Make Recycling Part of Your Easter Celebrations
With Easter Sunday fast approaching on 5 April, the traditions of easter eggs, hot cross buns, gifts and family gatherings come to the fore. While Easter often heralds positive things like the start of Spring, brighter weather and chocolate eggs, it has also become an annual milestone for increased waste, with an estimated 123 million eggs consumed last easter in the UK! And with increased consumption comes increased packaging with an additional 9,600 tonnes of cardboard and 4,000 tonnes of plastic waste produced.
So, here are a few tips to turn that waste into recycling, ensuring you have an environmentally friendly Easter (if not a calorie friendly one!)
Easter Eggs – The tradition of eggs symbolising Easter goes back 100s of years, but these days it’s very much focused on chocolate eggs, with products appearing in supermarkets weeks before the big day. With the eggs being hollow, manufacturers have needed to ‘encase’ them in large amounts of packaging to avoid damage. The good news is that this excess packaging can largely be recycled.

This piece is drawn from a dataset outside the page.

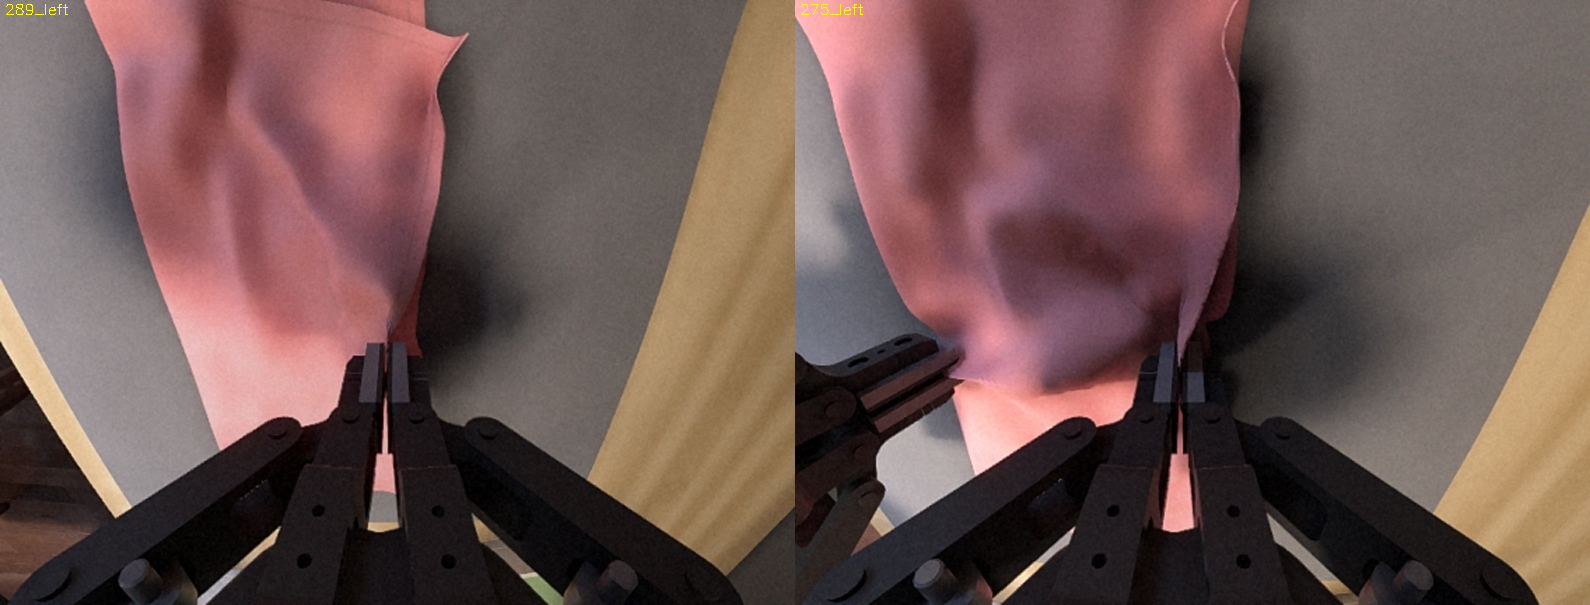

Increasingly manufacturers are using recycled material for their packaging, so the first step is to try and purchase eggs that don’t use virgin material. Once the egg is devoured, the cardboard boxes as well as the plastic trays the eggs come in can both go into kerbside recycling for collection.
Many eggs also come wrapped in foil to ensure freshness. There is some uncertainty whether this is recyclable or not – the good news is that vast majority is. Simply scrunch the foil into a ball and pop it in with your recycling. If, when scrunched, the foil bounces back into shape this indicates that the foil is laminated and is not suitable to go in your recycling and should go in the general waste.
Easter food and drink – Hot cross buns usually come in a cardboard tray and wrapped in plastic wrapping. The cardboard tray (minus sticky bits) can go in the recycling, but the plastic wrapping unfortunately cannot. Many supermarkets now operate a collection point for this type of wrapping as well as plastic bags. To find out the nearest collection to you visit: https://www.recyclenow.com/how-to-recycle/recycle-plastic-bags-and-wrapping
Easter is also a time for family gatherings, often involving food and drink, with an estimated 8,500 tonnes of food waste being created. Any leftovers can go straight into the food caddy, and glass and plastic drinks bottles, as well as cans, can go into the kerbside recycling.
Easter gifts – With the onset of Spring, many people with give and receive flowers over easter, especially daffodils which will be at their peak. When past their best, small amounts of flowers can go in the food caddy, but large flowers, leaves and stalks are best off in garden waste. The cellophane wrapping that flowers often come in cannot be recycled, and should be taken to supermarket collection points, along with plastic sweet wrappers.
Check your collection dates: Easter also often brings changes to waste and recycling collections, so try and get ahead of the game, check your collection dates and plan accordingly.
Give your packaging a new beginning – with Easter symbolising re-birth, make sure you give your packaging a chance to live again by recycling so it can be turned into something new.
From all of us at Casepak, we wish you a very happy Easter!